Looking for a Good Time” is the album’s defining song. The inspiration for the album came from hearing “Superfly” in the booze aisle at the supermarket and watching how the shoppers reacted. “Looking…” captures the upful mood of Curtis Mayfield in 1970 perfectly; if anything ever made me wish I could dance, this is it. The namechecks in the lyrics say it all, really: ‘Isley Brothers and Curtis and Sly and Bobby Womack too’; it’s perfect. “Words Fail Me” is a mature love ballad with very tasteful backing (even drummer Tom Seguso is reined in), muted horns and a lovely flugelhorn solo from Chris Anderson; Johnny’s voice is sublime and it would melt a heart of stone. “Walking on a Thin Line” has a faintly menacing Latin feel evoking Isaac Hayes, The Temptations and The O’Jays but still totally Jukes.

What comes next is a very rare thing indeed; an instrumental on a Jukes album. “Klank” is the love child of “Soul Finger” and “Third Stone from the Sun” with harmonica and tenor sax solos; they’re allowed to have fun as well, you know. Carrying on with the levity, “Ain’t Nobody’s Bizness” is a bit of light-hearted fun with a cast of Damon Runyon characters and a nod to “Check Mr Popeye” from way back when, which takes the intensity down a little bit before the final three songs.

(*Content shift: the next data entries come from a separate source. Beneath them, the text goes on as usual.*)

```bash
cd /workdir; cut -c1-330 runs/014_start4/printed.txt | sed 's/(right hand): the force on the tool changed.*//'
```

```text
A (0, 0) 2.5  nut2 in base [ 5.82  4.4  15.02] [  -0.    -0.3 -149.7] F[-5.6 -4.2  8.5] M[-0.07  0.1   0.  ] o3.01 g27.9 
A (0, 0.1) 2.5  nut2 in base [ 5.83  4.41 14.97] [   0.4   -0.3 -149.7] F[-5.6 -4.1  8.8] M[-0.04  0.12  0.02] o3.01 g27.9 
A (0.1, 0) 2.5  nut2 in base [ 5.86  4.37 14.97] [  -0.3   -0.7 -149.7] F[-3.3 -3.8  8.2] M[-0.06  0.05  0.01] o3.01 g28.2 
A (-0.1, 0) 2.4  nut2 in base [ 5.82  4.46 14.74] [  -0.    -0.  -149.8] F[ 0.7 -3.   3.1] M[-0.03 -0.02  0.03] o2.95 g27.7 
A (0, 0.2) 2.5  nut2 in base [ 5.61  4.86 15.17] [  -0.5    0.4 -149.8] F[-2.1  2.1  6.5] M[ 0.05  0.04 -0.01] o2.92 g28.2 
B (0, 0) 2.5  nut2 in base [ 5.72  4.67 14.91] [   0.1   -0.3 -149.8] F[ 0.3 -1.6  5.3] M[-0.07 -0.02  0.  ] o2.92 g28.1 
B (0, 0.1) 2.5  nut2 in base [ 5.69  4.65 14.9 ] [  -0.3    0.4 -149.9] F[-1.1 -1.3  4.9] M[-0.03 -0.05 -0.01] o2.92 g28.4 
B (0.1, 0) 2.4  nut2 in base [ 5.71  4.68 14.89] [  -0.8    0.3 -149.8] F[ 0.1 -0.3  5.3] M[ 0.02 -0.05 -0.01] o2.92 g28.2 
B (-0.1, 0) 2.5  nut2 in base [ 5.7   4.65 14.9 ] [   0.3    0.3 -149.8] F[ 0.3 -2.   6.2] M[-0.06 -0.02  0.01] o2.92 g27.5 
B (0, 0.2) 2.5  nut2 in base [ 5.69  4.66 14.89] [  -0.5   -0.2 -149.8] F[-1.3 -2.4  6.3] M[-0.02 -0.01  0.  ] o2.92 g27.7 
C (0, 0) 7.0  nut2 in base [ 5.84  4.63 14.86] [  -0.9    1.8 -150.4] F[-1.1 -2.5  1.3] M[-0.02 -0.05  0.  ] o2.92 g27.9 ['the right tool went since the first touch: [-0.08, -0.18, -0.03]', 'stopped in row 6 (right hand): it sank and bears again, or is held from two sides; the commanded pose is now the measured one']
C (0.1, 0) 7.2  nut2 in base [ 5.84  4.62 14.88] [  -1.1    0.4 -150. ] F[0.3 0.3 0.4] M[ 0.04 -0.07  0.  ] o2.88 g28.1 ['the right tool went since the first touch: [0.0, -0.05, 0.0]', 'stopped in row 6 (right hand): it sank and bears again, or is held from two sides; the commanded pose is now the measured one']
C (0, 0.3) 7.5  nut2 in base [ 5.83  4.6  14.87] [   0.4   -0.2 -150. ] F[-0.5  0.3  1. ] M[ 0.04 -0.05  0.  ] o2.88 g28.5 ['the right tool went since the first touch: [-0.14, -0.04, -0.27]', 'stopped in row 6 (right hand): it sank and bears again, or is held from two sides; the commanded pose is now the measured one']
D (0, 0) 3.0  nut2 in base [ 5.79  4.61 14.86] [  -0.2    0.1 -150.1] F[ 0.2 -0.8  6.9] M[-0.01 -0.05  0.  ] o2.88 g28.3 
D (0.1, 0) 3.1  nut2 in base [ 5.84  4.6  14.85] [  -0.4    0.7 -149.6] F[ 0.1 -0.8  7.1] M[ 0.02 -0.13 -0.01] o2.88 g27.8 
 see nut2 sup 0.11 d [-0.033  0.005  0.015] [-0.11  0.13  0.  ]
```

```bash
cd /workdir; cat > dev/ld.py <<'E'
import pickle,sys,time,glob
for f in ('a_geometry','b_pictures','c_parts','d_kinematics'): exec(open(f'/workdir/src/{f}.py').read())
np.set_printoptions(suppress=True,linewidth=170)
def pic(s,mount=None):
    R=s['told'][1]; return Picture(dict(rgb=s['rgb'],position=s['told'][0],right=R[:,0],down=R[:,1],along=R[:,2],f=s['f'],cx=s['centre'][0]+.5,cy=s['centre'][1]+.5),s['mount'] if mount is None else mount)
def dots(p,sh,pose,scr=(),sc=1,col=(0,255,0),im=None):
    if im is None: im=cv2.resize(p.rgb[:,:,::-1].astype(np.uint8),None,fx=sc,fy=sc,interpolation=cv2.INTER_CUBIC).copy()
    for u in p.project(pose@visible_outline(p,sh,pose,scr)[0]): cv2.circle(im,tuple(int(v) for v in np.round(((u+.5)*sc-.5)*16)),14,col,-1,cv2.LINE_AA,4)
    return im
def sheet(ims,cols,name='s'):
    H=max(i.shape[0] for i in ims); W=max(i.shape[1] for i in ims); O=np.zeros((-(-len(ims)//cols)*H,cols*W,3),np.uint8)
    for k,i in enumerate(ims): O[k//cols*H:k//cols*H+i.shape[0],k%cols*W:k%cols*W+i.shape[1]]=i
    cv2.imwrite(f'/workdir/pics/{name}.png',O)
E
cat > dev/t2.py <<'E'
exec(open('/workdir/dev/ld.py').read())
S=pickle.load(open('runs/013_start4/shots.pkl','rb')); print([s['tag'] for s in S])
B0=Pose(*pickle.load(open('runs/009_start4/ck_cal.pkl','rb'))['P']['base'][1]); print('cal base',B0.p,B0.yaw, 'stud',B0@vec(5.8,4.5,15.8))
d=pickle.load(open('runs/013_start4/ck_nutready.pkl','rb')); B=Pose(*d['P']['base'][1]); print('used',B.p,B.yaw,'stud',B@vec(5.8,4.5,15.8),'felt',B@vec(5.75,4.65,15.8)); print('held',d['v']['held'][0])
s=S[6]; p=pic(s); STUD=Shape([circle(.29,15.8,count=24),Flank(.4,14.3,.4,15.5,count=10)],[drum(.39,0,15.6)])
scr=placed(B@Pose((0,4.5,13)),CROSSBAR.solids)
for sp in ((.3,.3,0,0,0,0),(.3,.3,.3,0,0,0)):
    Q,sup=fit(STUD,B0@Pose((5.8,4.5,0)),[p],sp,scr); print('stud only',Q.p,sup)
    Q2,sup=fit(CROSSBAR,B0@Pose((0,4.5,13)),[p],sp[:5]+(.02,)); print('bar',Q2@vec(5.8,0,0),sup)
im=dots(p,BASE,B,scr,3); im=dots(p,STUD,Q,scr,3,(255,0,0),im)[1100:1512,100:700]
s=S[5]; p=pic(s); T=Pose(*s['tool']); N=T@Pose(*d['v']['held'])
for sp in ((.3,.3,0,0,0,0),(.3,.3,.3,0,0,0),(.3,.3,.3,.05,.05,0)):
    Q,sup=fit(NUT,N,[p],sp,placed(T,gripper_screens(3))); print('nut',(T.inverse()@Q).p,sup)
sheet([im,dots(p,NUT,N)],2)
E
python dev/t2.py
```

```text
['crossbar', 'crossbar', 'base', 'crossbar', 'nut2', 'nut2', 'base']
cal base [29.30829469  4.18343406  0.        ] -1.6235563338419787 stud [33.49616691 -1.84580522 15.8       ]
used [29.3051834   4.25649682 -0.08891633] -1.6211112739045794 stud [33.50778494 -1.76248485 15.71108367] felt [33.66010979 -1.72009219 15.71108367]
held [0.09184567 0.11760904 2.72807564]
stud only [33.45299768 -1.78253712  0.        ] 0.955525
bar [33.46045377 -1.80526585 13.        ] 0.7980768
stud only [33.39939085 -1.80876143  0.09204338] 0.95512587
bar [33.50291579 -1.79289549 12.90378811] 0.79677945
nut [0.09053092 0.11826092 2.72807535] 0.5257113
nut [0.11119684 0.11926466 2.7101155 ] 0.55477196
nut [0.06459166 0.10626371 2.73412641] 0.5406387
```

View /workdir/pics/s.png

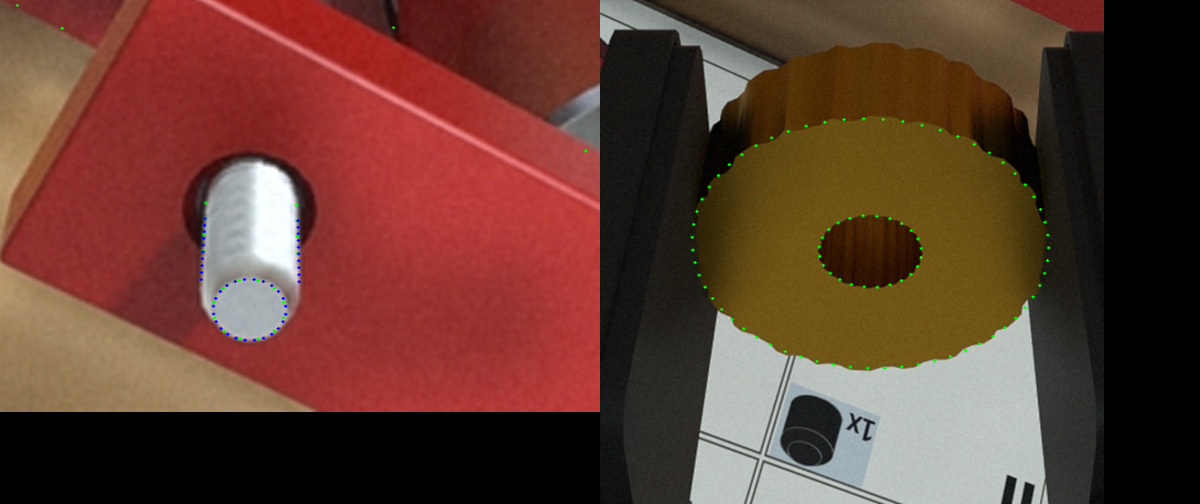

I’m Not That Lonely” totally nails the Motown sound (Four Tops, anyone?) while “The Heart Always Knows” harks back to a much earlier time (Sam Cooke, or maybe The Cascades). It’s a slow, gentle ballad with some nice pizzicato strings courtesy of Jeff Kazee and acoustic guitar from Glenn Alexander and it takes off the heat for a few minutes before the final offering. “Reality” takes its influence from the psychedelic soul of the late sixties/early seventies with some interesting synth sounds and John Isley’s flute (and is that bass sax on there as well?), strings and muted horns; it gets kinda busy in there at times.

Southside Johnny set out to evoke a certain era of soul with this album; he wanted to make us feel good, the way we did when we first heard all of the great artists who influenced this album, and it’s an unqualified success. The arrangements perfectly capture the feel without sounding like The Faux Tops; he and The Jukes have created a perfect homage to music that was the soundtrack to the sixties and seventies. Over forty years down the line, he still has that raw, emotive voice that cuts through Hammond and horns and straight to the heart. Working with Jeff Kazee and the latest incarnation of The Jukes, he’s turned out a modern soul classic.

“Soultime!” is released on September 1 on Leroy Records.